PaanLuel Wël Media Ltd – South Sudan

"We the willing, led by the unknowing, are doing the impossible for the ungrateful. We have done so much, with so little, for so long, we are now qualified to do anything, with nothing" By Konstantin Josef Jireček, a Czech historian, diplomat and slavist.

‘You certainly can’t help but be moved’

Chris Davis of Melfa speaks about an upcoming mission trip he and a group representing Freedom Outreach Search and Rescue will make to southern Sudan in September. Davis has participated in several mission trips around the world including some to Uganda and Kenya.

MELFA — A Christian mission based in Melfa is planning a trip to bring the gospel and humanitarian relief to the world’s newest nation, the Republic of South Sudan, which gained its independence in July after decades of civil war with northern Sudan.

South Sudan is among the poorest nations on earth and lacks infrastructure, Freedom Outreach International President Chris Davis of Melfa said. Davis’ regular job is as a fire captain-paramedic for the city of Norfolk.

The organization has raised about 15 percent of the $85,000 or so it needs to accomplish the goals set for the two-week mission, which starts Sept. 26. Those goals include drilling five wells in Lietnom, South Sudan, along with teaching basic first aid and bringing Bibles, medical equipment and supplies to an area with about the same population as the Eastern Shore of Virginia where at present there is no doctor and only one nurse and five existing wells.

Davis and Freedom Outreach Secretary-Treasurer Karen Agar, who is chief executive officer of Hospice and Palliative Care of the Eastern Shore, plan to go on the trip, along with eight other people from the United States and Uganda, the birthplace of Davis’ pastor, Mike Ashiko of the Norfolk Revival Church, who along with his wife is also on Freedom Outreach’s board of directors.

The fifth board member is James Smith, pastor of Living Waters Fellowship Church in Norfolk.

"You certainly can’t help but be moved by what’s happening there," said Agar, who lived in South Africa as a child with her journalist father.

Agar said the relief mission will be the biggest undertaking to date of the two-year-old organization, which also sponsored a trip last fall to Europe and Uganda.

Sitting in his comfortable living room in an older home on a peaceful Melfa sidestreet, Davis enumerated the difficulties the new nation faces, including the fact that there are only about 12 miles of paved road in the entire country.

Additionally, it is the most underimmunized nation in the world and 25 percent of its children die before age 5, while 15 percent die at birth, along with 10 percent of the mothers. "On average a child dies every six second in Sudan," Davis said, adding, "When they bury there, they don’t have a funeral for just one…It’s our hope to change that."

Physicians estimate about 60 percent of deaths in the region could be avoided if residents had access to clean drinking water. Freedom International will work with another Christian organization, Water is Basic, which equips local residents to drill badly needed wells and is able to drill a well for about $4,000, versus $35 to $40,000 it costs for the government to drill one, Davis said.

"It’s a hand up, not a handout," Davis said, adding of the people he encountered in Africa on a mission trip to Uganda last autumn, "Those are the hardest-working people you’ll ever meet. Before the sun comes up they are up and moving, because every day is about survival."

Because of the lack of roads makes air travel the most practical option, one of their largest expenses will be $9,600 for a charter flight from Uganda to Lietnom.
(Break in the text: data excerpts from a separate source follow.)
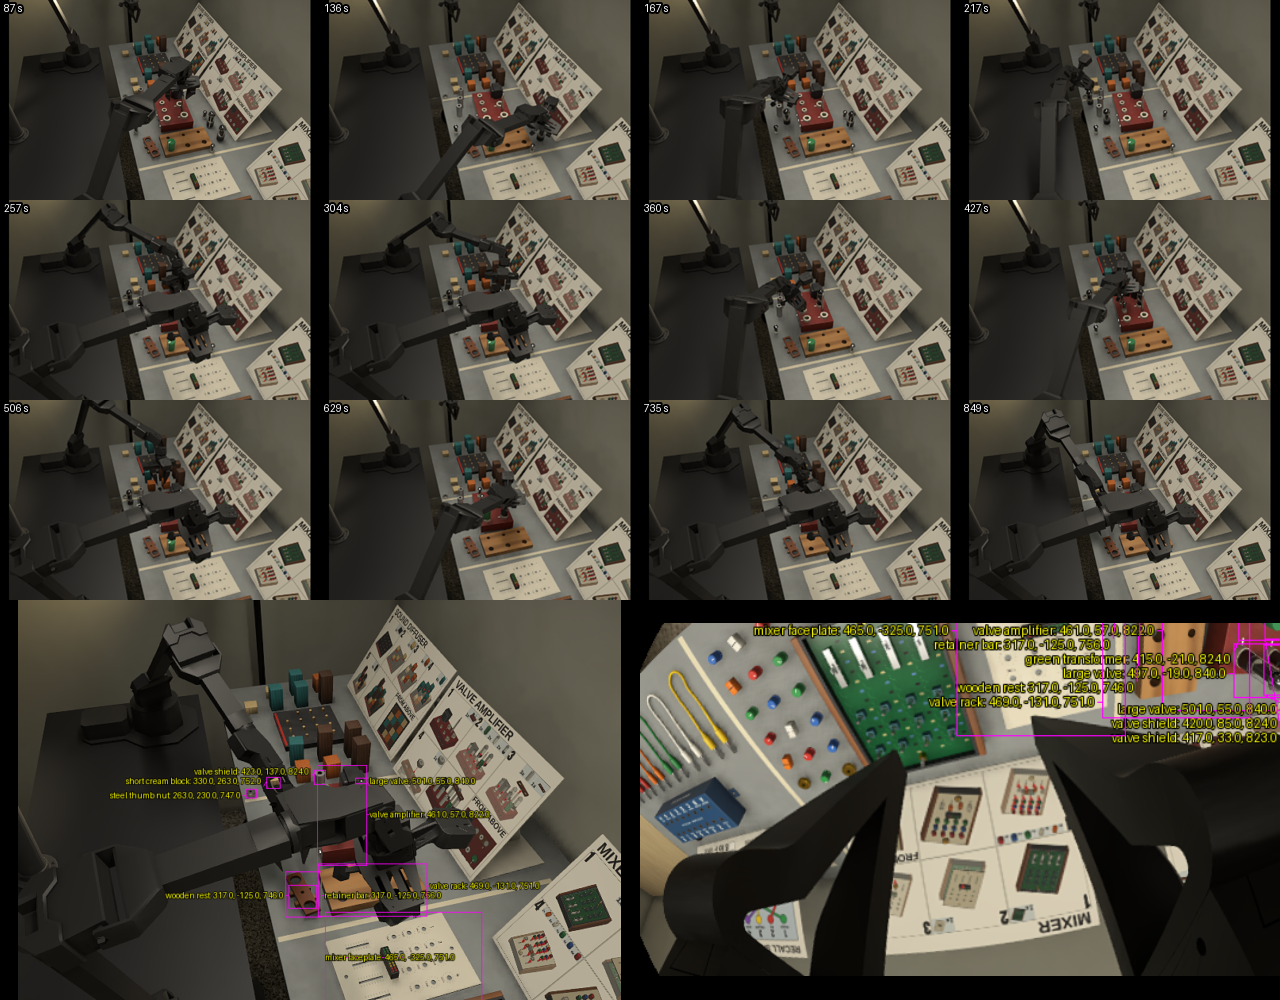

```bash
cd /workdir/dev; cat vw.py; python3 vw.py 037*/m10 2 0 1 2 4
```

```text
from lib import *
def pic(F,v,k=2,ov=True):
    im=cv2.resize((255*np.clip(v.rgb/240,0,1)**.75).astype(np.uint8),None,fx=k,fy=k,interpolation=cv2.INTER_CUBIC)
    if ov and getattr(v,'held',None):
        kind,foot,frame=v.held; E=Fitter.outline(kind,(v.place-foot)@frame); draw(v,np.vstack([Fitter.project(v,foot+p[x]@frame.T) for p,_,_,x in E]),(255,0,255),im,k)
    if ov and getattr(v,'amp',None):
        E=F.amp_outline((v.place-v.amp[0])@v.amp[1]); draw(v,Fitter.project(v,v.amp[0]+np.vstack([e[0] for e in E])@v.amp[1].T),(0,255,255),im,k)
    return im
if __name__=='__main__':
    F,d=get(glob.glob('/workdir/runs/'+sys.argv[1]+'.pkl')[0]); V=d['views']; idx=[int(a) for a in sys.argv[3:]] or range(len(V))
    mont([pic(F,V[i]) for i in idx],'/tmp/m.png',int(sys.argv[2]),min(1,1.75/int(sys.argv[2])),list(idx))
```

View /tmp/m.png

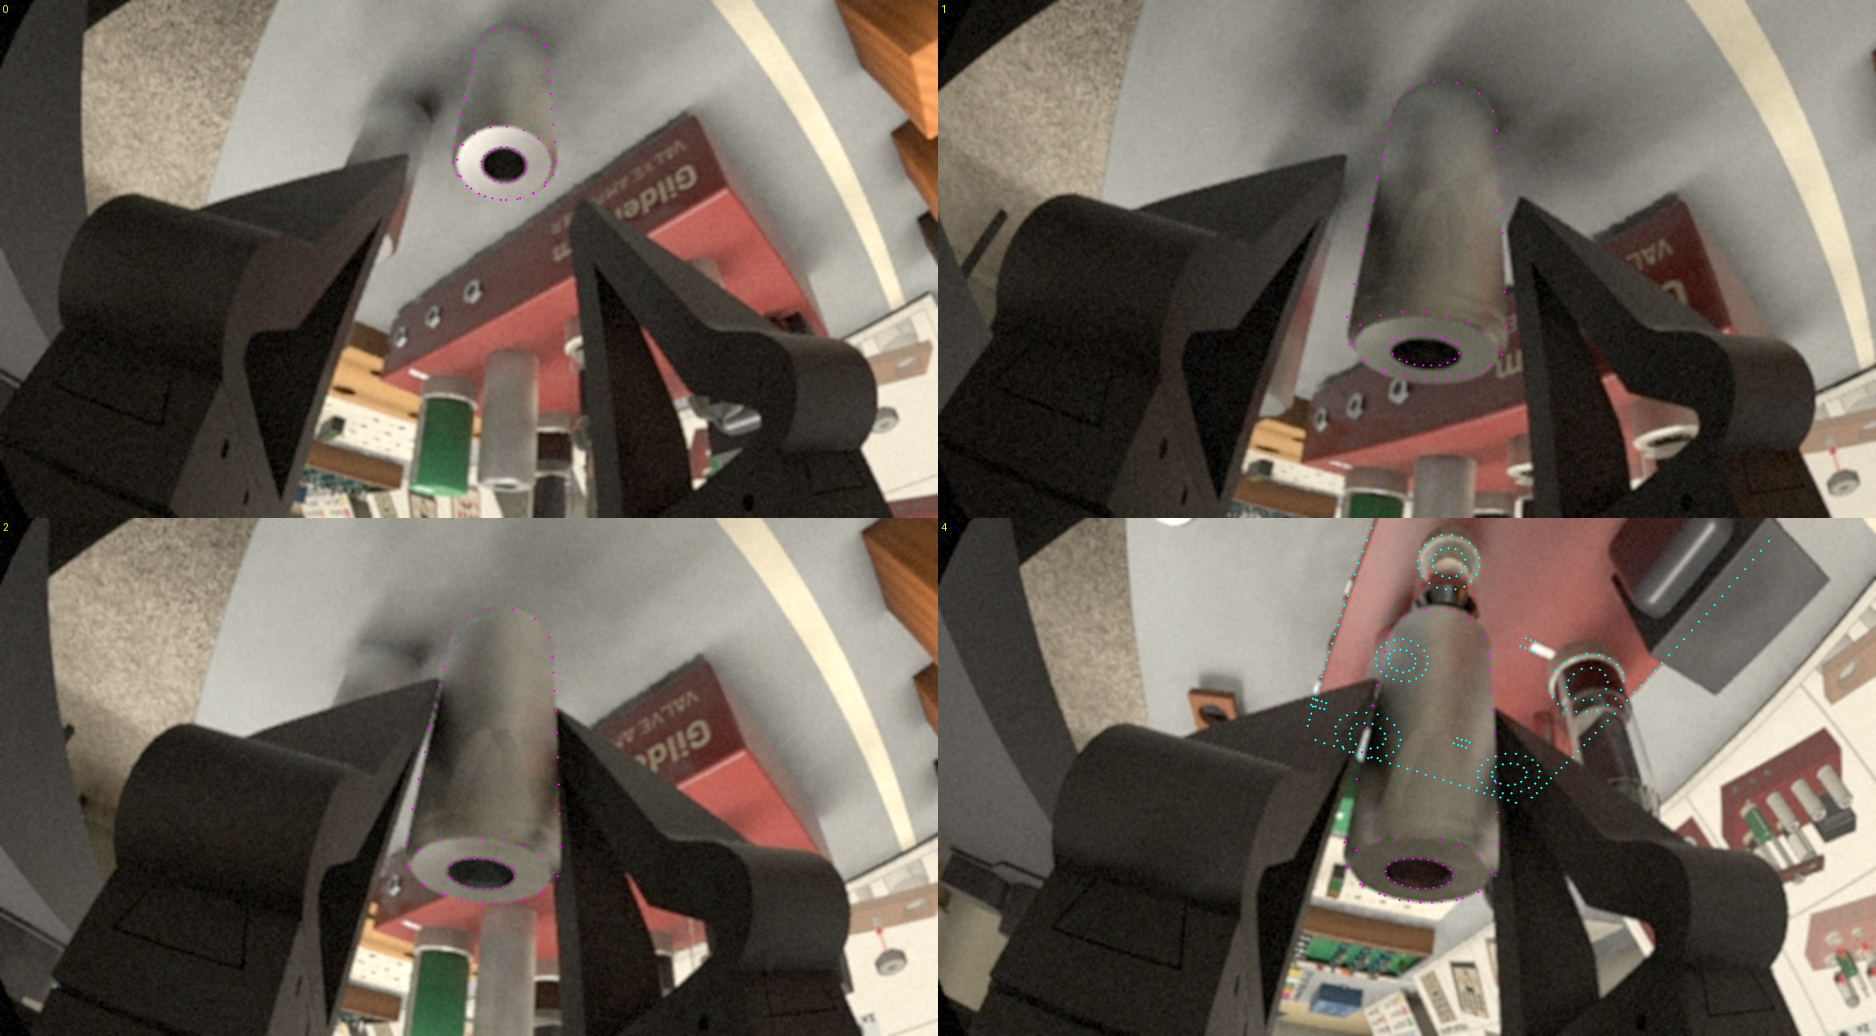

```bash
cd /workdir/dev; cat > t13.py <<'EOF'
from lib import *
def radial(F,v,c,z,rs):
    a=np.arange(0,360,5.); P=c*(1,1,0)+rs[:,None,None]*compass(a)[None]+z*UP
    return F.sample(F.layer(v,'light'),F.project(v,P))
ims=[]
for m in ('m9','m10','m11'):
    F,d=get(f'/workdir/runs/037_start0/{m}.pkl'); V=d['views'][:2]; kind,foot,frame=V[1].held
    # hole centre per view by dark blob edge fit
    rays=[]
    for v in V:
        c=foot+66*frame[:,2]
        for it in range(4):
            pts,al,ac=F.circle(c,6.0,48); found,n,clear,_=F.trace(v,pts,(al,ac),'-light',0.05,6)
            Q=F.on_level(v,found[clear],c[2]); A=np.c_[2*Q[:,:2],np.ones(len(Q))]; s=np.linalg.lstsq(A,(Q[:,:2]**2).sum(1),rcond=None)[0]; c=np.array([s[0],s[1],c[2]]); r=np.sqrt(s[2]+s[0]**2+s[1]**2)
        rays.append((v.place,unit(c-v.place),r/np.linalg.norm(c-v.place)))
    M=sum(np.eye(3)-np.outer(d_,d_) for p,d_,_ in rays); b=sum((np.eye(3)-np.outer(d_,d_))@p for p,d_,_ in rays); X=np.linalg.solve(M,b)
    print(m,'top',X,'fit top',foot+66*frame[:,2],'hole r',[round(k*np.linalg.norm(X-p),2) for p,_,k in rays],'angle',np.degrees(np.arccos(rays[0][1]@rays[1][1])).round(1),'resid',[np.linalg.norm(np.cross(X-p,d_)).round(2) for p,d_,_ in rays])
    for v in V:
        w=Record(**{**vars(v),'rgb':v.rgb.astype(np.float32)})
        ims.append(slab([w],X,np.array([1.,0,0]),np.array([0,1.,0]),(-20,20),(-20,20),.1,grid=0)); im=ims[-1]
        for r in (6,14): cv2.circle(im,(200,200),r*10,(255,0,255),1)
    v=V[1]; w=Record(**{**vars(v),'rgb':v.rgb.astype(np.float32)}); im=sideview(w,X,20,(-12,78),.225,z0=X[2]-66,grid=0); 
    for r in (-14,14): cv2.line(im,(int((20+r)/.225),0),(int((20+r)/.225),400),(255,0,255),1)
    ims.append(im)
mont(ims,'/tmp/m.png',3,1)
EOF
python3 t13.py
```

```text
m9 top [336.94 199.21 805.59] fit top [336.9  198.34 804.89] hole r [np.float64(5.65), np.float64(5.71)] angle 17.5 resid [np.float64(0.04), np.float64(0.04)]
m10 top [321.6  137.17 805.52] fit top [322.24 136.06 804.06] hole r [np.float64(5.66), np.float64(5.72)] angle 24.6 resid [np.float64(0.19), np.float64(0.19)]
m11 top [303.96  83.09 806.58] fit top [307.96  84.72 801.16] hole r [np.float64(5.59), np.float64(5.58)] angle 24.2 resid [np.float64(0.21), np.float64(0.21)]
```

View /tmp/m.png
The organization sees the need for access to the remote areas it wants to reach with the gospel and humanitarian relief, so it is working to train two pilots and purchase an airplane by the end of the year.

Davis’ living room decor stands out from the usual because of the digital photo frame on his desk, which displays photographs of emaciated African children and other reminders of the mission, as well as two large maps on the walls — one of Africa and one of the world, each dotted with colored pushpins.

"The red dots are places we’ve been, the blues are where we’re requested and the yellows are just where I have a desire to go," said Davis. Along with South Sudan, blue pushpins mark Pakistan and the Philippines as locations where Freedom Outreach International’s presence is requested.

Looking around, Davis recalls his feelings upon returning last fall from Uganda, which despite its poverty is far better off than South Sudan. "The last time I came home, I stood out in the street and I was just speechless…People here have no idea what they have."